We need reaction profiles to assess convergence, check whether the restraints were over-applied, and evaluate other aspects of the simulation. To generate these profiles, first run:

q_analysefeps.py

This will produce a .log file and a .json file, which we will use to plot the reaction profiles. Run:

q_plot.py example.json

Because the previous script isn’t compatible with the Python 2 environment on my macOS due to its matplotlib dependencies (which I cannot install within it), I created a small Jupyter notebook analyse_FEPs.ipynb, that performs the same task. Feel free to use it and customize it as you like! :)

Vizualization of FEP trajectories When it comes to visualization, I always emphasize — and will continue to emphasize — the importance of checking trajectories visually. A quick inspection to ensure that everything is in place and all components of the system are present can save months of wasted effort.

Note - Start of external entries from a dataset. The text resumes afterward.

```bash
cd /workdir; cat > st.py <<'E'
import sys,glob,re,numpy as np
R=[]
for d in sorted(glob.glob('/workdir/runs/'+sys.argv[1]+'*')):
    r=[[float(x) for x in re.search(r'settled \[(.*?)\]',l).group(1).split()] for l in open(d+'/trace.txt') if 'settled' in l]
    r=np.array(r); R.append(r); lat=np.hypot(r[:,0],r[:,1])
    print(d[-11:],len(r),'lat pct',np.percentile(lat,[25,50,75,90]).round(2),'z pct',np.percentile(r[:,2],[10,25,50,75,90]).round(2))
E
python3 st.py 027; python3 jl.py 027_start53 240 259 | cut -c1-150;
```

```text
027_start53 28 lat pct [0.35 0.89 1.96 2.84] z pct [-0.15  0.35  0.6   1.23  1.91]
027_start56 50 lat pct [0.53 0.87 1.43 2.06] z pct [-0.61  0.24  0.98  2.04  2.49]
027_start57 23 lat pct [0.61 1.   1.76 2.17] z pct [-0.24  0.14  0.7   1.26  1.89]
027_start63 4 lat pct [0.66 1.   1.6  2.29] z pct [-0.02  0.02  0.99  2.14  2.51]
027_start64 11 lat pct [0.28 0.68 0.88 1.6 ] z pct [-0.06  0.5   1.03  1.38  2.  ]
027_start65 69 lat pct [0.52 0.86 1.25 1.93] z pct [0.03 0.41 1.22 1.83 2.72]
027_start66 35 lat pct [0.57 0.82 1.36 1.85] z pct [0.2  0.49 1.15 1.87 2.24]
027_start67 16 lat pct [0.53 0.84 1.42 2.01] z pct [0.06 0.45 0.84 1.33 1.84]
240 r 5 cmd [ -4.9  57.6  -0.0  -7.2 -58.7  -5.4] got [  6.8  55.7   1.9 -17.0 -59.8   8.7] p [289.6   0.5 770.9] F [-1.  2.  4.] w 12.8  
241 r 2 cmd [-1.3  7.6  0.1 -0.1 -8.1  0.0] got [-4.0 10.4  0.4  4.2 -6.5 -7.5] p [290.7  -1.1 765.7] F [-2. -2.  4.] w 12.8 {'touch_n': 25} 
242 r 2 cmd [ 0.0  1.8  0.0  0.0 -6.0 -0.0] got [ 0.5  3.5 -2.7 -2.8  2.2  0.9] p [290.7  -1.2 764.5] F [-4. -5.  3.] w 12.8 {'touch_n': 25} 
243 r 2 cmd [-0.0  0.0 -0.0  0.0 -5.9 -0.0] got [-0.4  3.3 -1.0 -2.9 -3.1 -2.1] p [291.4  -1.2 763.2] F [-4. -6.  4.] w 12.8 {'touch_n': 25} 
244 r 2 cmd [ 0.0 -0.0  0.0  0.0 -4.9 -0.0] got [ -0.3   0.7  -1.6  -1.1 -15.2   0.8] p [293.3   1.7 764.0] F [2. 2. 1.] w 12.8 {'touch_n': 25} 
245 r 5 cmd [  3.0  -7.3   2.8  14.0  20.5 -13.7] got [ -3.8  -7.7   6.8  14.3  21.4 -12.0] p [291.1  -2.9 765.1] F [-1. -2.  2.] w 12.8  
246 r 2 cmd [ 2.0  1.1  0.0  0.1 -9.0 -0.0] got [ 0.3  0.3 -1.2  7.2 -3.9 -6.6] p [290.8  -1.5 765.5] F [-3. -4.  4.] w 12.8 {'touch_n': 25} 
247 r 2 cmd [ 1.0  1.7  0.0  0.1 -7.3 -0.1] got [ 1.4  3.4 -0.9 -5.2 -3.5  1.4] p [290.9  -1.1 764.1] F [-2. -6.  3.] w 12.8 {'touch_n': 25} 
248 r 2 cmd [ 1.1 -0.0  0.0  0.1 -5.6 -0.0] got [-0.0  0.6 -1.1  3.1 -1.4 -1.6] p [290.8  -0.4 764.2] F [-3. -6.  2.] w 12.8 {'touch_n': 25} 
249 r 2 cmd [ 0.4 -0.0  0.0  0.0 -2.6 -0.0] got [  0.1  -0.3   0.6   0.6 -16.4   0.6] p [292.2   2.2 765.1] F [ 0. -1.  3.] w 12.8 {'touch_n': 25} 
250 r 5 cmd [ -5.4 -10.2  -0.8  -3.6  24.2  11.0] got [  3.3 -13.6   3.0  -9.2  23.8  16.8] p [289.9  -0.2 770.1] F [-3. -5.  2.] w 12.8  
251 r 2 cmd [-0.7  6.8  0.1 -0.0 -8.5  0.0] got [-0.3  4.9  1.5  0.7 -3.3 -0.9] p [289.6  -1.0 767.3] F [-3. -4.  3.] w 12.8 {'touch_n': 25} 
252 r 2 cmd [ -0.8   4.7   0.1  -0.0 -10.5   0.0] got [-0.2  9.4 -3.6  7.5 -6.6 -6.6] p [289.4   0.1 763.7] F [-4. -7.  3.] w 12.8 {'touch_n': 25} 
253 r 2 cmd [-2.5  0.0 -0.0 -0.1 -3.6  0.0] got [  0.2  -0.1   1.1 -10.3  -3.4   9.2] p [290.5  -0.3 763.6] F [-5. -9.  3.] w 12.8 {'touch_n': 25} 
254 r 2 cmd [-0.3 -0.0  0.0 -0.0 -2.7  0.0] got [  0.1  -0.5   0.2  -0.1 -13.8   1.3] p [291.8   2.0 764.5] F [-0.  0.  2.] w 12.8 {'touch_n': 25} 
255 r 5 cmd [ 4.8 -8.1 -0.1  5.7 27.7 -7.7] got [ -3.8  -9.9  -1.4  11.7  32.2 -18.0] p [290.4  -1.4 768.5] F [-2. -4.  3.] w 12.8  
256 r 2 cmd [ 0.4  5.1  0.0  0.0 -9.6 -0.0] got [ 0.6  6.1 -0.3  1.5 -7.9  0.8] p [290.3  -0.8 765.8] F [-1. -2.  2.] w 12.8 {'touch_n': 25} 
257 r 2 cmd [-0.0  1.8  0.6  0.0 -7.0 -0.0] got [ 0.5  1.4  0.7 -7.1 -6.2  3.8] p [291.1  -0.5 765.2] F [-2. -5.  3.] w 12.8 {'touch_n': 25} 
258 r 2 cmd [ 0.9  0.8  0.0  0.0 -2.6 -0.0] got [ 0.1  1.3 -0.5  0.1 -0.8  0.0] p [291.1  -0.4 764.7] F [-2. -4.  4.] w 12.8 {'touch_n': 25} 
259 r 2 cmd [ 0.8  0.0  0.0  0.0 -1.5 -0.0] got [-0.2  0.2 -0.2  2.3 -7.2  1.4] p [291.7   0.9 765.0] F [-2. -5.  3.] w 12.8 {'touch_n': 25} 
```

The .dcd files can simply be loaded on top of the initial .pdb file in your preferred visualization tool (e.g., PyMOL or VMD). For equilibration runs, loading all trajectories is usually manageable, but for FEP phase analysis, this can become problematic.

To address this, I created a small VMD script, concat_dcds.tcl, which merges all FEP trajectories into a single file, all.dcd. The script can be executed with:

vmd -dispdev text -e concat_dcds.tcl

Before running it, make sure to set the correct paths within the script and ensure that VMD is included in your system’s PATH.